Jakarta, CNN Indonesia --
Jabatan Kepala Staf Teritorial (Kaster) TNI kembali aktif usai sempat dihapus pada 2001 silam.
Dalam keputusan mutasi baru-baru ini, Panglima TNI Jenderal Agus Subiyanto menunjuk Letjen Bambang Trisnohadi menjadi Kaster TNI.
Bambang sebelumnya menjabat sebagai Panglima Komando Gabungan Wilayah Pertahanan (Pangkogabwilhan) III.
ADVERTISEMENT
SCROLL TO CONTINUE WITH CONTENT
Melihat ke belakang, jabatan Kaster TNI pernah dihapuskan pada 2001, tepatnya di masa Presiden ke-4 RI Abdurrahman Wahid atau Gus Dur.
Jabatan tersebut dihapus karena Kaster TNI Letnan Jenderal Agus Widjojo direncanakan dilantik menjadi Wakil Ketua MPR dari fraksi TNI/Polri.
Agus menjabat di posisi itu sejak 1999 hingga 2001. Sementara pada periode 1998-1999 jabatan itu diisi Letnan Jenderal Susilo Bambang Yudhono (SBY).

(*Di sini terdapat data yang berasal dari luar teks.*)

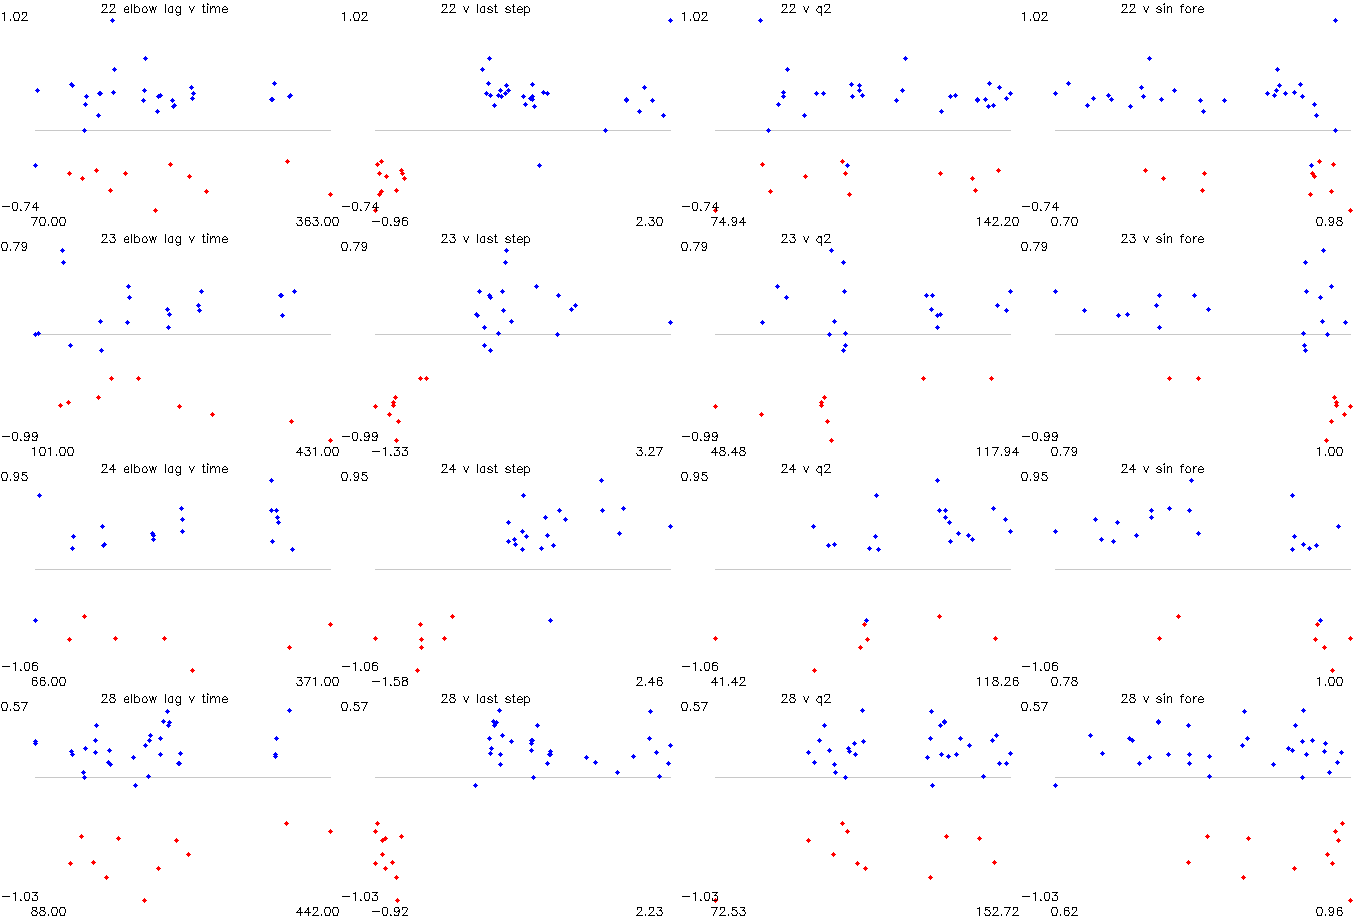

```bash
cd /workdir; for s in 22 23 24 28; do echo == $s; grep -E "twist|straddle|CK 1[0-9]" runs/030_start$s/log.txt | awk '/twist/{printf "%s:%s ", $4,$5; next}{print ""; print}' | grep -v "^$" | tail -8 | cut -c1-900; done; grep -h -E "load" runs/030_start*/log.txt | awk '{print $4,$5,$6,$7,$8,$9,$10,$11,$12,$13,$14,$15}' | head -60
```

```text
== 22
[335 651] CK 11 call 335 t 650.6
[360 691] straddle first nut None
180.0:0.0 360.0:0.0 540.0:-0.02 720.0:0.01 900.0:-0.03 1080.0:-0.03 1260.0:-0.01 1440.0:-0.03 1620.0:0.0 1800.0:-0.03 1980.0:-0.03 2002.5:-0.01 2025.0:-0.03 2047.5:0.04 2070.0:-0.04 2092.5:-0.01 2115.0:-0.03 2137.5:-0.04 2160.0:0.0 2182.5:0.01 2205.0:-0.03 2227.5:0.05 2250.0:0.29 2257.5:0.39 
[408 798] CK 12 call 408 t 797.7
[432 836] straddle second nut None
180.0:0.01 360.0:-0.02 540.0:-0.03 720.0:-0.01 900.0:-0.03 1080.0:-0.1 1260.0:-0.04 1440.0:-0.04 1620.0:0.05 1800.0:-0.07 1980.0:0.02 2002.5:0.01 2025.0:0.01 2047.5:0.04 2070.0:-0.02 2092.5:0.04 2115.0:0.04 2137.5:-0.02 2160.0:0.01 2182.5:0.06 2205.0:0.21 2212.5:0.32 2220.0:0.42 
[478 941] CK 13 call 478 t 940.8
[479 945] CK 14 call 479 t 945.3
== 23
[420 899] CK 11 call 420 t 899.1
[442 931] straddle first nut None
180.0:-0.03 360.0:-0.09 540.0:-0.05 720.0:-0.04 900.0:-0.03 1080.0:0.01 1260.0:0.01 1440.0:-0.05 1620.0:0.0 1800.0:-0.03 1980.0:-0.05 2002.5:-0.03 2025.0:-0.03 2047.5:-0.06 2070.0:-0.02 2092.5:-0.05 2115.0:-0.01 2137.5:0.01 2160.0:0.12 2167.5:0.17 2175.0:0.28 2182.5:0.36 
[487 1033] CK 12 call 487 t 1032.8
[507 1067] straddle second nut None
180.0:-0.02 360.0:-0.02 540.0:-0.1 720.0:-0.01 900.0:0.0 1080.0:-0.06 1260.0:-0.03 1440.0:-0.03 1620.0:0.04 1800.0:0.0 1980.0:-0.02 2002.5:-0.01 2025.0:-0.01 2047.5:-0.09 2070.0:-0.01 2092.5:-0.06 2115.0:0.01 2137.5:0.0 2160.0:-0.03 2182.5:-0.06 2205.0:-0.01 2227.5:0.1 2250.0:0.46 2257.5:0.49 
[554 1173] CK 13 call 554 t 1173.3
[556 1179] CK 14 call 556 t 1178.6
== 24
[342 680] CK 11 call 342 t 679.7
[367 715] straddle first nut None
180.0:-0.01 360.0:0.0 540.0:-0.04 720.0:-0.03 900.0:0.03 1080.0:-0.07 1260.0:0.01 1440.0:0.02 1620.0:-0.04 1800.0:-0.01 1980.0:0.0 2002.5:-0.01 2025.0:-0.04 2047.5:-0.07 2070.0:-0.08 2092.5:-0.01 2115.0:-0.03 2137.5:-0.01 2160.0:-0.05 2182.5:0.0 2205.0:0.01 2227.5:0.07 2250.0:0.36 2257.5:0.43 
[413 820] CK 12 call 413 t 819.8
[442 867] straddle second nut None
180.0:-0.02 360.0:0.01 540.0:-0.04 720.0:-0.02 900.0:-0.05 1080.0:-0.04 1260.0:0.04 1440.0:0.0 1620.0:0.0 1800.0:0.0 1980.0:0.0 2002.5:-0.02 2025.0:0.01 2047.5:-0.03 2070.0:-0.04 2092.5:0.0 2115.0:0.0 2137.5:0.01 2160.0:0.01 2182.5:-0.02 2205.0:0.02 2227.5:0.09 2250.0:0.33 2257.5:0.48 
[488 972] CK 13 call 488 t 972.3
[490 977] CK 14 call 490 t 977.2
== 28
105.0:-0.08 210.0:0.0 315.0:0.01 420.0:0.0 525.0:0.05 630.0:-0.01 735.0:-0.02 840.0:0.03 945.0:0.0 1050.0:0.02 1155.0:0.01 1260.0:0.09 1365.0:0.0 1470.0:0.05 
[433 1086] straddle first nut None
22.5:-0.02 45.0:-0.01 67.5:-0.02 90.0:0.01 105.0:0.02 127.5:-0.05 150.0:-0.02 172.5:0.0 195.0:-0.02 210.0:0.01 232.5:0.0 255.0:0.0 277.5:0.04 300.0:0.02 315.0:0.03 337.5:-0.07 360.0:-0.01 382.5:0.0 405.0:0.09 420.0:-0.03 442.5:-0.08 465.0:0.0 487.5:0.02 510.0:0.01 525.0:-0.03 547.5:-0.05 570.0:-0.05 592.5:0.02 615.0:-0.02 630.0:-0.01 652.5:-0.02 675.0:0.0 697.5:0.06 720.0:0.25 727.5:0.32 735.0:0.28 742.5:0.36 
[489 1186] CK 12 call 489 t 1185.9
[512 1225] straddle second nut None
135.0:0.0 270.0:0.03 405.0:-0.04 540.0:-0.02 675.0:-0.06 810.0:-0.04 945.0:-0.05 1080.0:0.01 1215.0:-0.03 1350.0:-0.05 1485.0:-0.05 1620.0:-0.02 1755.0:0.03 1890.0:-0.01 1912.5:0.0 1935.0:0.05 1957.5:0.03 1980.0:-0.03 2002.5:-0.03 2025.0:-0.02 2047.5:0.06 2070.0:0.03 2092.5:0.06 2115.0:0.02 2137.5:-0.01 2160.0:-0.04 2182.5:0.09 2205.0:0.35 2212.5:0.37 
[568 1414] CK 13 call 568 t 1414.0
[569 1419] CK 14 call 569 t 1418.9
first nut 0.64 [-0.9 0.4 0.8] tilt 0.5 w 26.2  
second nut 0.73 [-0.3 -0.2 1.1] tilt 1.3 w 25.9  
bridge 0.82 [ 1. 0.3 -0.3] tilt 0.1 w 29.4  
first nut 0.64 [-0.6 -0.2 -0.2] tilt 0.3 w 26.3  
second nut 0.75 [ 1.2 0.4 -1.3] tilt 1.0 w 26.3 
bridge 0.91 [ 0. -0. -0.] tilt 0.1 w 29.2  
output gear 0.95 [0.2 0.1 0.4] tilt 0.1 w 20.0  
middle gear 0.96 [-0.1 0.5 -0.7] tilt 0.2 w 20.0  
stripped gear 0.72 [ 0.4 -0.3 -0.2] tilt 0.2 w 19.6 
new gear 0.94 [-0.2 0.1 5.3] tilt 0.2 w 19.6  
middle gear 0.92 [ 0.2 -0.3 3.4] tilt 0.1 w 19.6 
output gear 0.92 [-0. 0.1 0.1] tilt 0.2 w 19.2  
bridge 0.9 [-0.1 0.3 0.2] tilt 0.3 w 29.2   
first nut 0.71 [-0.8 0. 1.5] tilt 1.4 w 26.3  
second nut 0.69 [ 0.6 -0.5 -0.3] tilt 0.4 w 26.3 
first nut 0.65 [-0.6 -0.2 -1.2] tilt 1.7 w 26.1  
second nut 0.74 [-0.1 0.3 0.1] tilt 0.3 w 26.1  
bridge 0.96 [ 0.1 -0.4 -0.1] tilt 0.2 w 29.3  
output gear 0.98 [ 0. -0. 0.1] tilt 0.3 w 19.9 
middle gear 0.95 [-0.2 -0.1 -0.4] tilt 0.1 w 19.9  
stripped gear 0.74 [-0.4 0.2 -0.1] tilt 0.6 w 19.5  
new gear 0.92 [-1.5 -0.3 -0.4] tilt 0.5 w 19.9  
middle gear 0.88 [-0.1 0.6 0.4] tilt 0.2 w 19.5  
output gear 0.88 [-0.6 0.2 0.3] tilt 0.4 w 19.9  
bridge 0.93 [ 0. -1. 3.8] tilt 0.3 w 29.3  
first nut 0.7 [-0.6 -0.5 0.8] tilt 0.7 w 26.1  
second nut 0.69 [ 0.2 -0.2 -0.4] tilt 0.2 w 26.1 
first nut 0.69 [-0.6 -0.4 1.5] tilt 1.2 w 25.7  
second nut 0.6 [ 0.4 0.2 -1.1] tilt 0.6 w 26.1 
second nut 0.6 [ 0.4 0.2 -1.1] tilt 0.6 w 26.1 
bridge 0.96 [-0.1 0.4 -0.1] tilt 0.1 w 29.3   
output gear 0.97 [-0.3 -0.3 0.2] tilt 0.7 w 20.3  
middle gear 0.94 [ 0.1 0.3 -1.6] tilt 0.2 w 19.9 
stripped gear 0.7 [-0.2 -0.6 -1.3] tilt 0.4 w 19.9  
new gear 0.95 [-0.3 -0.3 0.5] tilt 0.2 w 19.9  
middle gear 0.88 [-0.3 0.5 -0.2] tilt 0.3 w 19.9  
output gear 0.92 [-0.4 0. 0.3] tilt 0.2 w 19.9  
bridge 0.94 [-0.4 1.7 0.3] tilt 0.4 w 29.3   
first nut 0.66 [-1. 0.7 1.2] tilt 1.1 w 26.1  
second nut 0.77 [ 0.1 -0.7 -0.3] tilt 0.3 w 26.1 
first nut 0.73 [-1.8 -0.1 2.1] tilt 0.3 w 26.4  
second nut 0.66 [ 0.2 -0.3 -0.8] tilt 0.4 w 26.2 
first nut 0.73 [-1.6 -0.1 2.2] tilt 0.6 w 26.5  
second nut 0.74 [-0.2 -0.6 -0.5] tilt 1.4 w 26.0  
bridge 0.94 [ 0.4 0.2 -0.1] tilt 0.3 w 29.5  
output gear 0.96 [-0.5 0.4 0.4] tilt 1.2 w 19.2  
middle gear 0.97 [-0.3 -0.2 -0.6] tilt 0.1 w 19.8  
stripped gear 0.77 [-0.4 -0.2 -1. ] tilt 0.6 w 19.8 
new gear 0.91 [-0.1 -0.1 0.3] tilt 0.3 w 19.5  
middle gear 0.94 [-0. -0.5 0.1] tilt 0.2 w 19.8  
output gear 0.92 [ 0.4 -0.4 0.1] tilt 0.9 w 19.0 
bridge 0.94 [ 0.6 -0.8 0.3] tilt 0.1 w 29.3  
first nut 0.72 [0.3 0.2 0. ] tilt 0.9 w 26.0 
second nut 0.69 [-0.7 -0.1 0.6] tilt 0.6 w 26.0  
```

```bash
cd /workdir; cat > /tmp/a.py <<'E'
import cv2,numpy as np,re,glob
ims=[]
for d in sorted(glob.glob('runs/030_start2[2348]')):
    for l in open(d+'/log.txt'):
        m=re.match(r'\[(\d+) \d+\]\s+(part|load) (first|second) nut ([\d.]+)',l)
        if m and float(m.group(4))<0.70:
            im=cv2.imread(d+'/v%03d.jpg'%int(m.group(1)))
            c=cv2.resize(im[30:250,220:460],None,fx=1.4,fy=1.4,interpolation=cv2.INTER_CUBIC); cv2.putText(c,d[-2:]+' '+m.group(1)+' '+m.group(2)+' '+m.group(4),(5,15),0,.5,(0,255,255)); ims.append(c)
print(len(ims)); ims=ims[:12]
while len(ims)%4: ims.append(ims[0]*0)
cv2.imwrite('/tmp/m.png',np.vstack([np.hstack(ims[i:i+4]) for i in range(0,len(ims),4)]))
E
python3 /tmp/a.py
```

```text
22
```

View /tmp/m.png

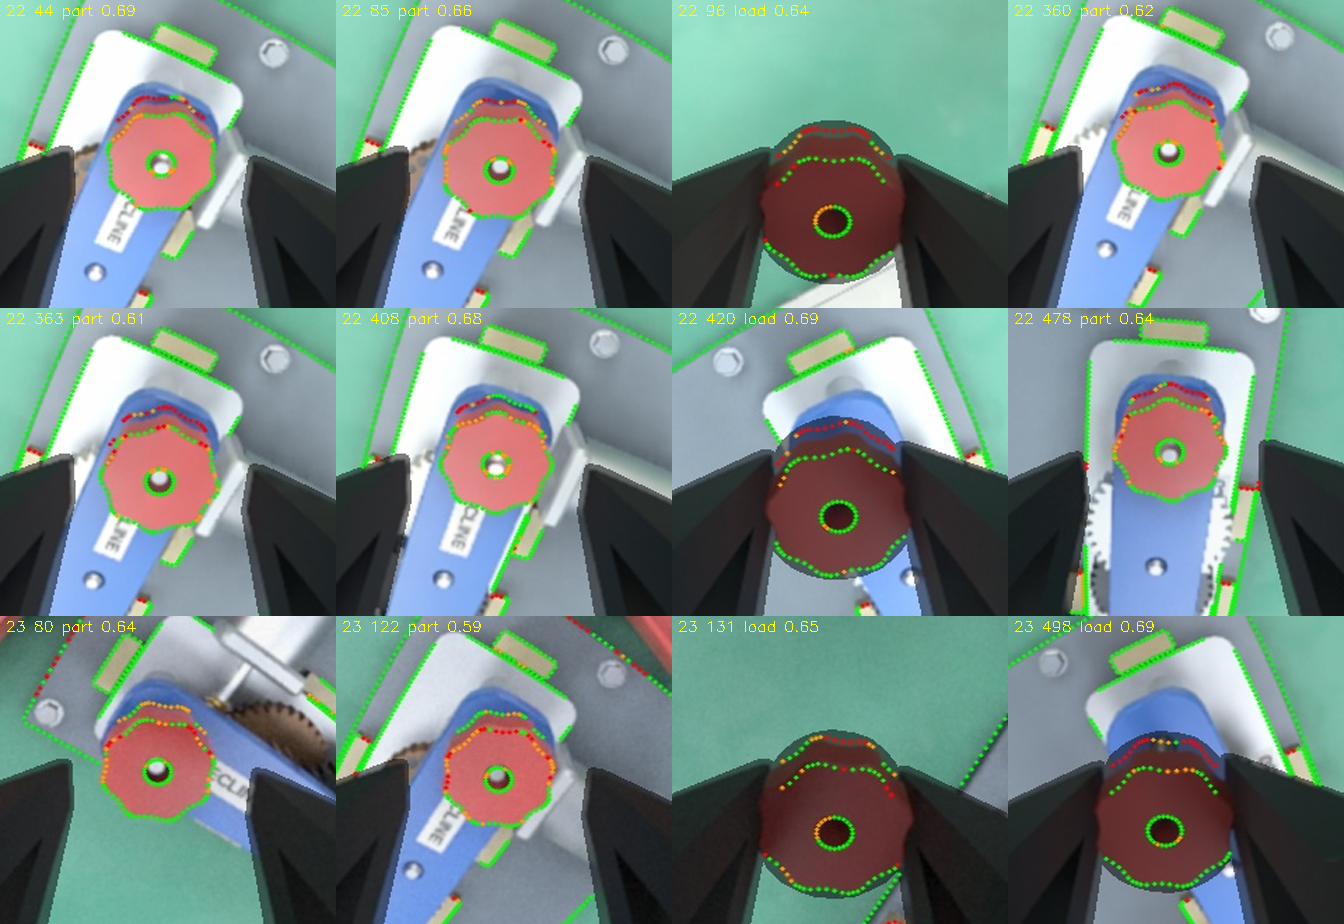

Sebelum menjadi Kaster TNI, jabatan itu bernama Kepala Staf Sosial Politik (Kasospol). SBY pernah menjabat pada periode 1998.
Lalu, setelah jabatan Kaster dihapus, fungsi teritorial di tingkat Markas Besar TNI dijalankan melalui struktur Asisten Teritorial (Aster) Panglima TNI.
Merujuk Perpres tentang susunan organisasi TNI, Staf Teritorial TNI bertugas membantu Panglima menyelenggarakan fungsi staf di bidang kegiatan dan pemberdayaan wilayah pertahanan guna mewujudkan daya tangkal dan daya dukung wilayah dalam rangka mendukung tugas pokok TNI.
Staf Teritorial TNI dipimpin oleh Asisten Teritorial Panglima yang berkedudukan di bawah dan bertanggung jawab kepada Panglima. Asisten Teritorial Panglima dibantu oleh Wakil Asisten Teritorial Panglima.
Kini, dengan diaktifkannya kembali jabatan Kaster TNI, struktur organisasi di bidang teritorial turut mengalami penyesuaian. Jabatan Asisten Teritorial (Aster) TNI yang sebelumnya ada mengalami validasi organisasi.
Mayjen Suhardi yang sebelumnya menduduki Aster TNI dimutasi menjadi Wakil Kaster TNI.
CNNIndonesia.com telah menghubungi Kepala Pusat Penerangan (Kapuspen) TNI Brigjen Aulia Dwi Nasrullah terkait alasan dihidupkannya lagi jabatan Kaster TNI. Namun, yang bersangkutan belum merespons hingga berita ini ditulis.